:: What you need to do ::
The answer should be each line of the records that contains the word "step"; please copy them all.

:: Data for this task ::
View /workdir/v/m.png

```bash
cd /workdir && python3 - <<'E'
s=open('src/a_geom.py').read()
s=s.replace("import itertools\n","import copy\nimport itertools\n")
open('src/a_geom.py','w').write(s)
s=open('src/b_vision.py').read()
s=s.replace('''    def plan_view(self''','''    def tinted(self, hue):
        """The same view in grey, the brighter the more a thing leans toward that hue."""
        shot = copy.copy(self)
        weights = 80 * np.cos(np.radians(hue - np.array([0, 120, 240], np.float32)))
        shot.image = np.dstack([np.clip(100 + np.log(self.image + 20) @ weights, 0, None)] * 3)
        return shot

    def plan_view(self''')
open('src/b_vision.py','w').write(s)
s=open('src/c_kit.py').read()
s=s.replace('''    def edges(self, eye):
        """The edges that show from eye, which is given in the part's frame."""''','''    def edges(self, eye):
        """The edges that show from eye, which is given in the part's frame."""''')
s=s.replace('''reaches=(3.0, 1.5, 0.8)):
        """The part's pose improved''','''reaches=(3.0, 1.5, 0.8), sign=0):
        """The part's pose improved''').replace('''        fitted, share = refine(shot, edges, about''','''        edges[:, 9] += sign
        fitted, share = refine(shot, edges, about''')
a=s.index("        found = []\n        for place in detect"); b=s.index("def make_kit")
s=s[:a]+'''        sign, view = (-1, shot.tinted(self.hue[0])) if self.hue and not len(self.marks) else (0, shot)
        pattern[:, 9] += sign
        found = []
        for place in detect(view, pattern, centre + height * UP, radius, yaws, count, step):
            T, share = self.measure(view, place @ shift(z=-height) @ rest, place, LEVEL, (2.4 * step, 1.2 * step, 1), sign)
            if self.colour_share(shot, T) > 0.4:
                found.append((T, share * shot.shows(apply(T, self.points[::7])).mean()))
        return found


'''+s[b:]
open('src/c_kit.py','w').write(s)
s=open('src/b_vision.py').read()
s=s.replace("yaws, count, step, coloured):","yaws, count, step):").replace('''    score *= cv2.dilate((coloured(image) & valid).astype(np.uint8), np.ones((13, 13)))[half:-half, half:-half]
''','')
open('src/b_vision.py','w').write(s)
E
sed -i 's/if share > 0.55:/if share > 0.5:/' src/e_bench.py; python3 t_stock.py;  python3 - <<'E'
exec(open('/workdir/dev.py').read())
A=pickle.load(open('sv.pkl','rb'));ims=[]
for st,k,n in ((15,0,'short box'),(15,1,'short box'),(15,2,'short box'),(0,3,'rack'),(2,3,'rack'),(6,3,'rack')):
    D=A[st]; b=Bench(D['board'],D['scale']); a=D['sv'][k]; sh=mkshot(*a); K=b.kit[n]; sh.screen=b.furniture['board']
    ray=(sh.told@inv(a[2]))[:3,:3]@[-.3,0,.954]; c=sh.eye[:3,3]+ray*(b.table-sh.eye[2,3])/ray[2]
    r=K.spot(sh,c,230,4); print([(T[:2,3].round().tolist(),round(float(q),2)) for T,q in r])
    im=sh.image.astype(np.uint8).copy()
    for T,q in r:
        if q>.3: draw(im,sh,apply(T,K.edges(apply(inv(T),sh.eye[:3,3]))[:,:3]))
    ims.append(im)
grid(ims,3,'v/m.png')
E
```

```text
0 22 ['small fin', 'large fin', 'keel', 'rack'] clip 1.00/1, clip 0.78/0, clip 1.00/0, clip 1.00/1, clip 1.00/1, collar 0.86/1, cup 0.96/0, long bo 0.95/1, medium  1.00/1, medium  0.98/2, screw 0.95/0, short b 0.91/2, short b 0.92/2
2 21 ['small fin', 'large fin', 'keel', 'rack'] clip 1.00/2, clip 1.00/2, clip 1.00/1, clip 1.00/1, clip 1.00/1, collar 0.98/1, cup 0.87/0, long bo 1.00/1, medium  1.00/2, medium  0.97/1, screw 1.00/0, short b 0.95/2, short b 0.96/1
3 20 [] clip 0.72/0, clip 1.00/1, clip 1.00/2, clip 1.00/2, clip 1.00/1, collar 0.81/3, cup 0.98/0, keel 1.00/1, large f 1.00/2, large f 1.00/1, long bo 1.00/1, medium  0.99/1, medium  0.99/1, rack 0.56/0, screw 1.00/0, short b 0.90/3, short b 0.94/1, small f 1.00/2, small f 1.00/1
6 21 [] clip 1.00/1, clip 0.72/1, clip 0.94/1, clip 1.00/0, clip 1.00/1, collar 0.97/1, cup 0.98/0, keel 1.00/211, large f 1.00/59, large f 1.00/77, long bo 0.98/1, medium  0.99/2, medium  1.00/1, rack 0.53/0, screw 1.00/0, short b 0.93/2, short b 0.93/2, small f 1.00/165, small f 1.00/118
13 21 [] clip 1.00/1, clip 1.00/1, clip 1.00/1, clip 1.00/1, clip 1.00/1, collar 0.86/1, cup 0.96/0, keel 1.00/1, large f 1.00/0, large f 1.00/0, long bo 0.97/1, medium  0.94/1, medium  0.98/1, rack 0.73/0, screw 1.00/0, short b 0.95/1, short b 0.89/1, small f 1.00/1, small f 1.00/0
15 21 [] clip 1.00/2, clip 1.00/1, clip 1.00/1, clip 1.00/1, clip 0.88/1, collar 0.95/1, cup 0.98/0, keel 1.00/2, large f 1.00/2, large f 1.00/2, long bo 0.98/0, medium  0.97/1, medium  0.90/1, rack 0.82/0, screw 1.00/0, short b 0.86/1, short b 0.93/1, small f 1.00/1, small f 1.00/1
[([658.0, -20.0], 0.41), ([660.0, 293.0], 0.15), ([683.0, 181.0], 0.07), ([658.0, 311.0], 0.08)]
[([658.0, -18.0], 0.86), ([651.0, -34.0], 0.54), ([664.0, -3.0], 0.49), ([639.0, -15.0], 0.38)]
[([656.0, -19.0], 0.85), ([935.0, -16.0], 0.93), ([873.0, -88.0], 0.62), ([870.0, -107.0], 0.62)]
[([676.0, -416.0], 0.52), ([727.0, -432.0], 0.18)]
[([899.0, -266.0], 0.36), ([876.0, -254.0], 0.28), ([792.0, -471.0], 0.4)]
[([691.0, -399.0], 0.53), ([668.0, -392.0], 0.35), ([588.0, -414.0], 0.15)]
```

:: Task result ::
        for place in detect(view, pattern, centre + height * UP, radius, yaws, count, step):
            T, share = self.measure(view, place @ shift(z=-height) @ rest, place, LEVEL, (2.4 * step, 1.2 * step, 1), sign)
s=s.replace("yaws, count, step, coloured):","yaws, count, step):").replace('''    score *= cv2.dilate((coloured(image) & valid).astype(np.uint8), np.ones((13, 13)))[half:-half, half:-half]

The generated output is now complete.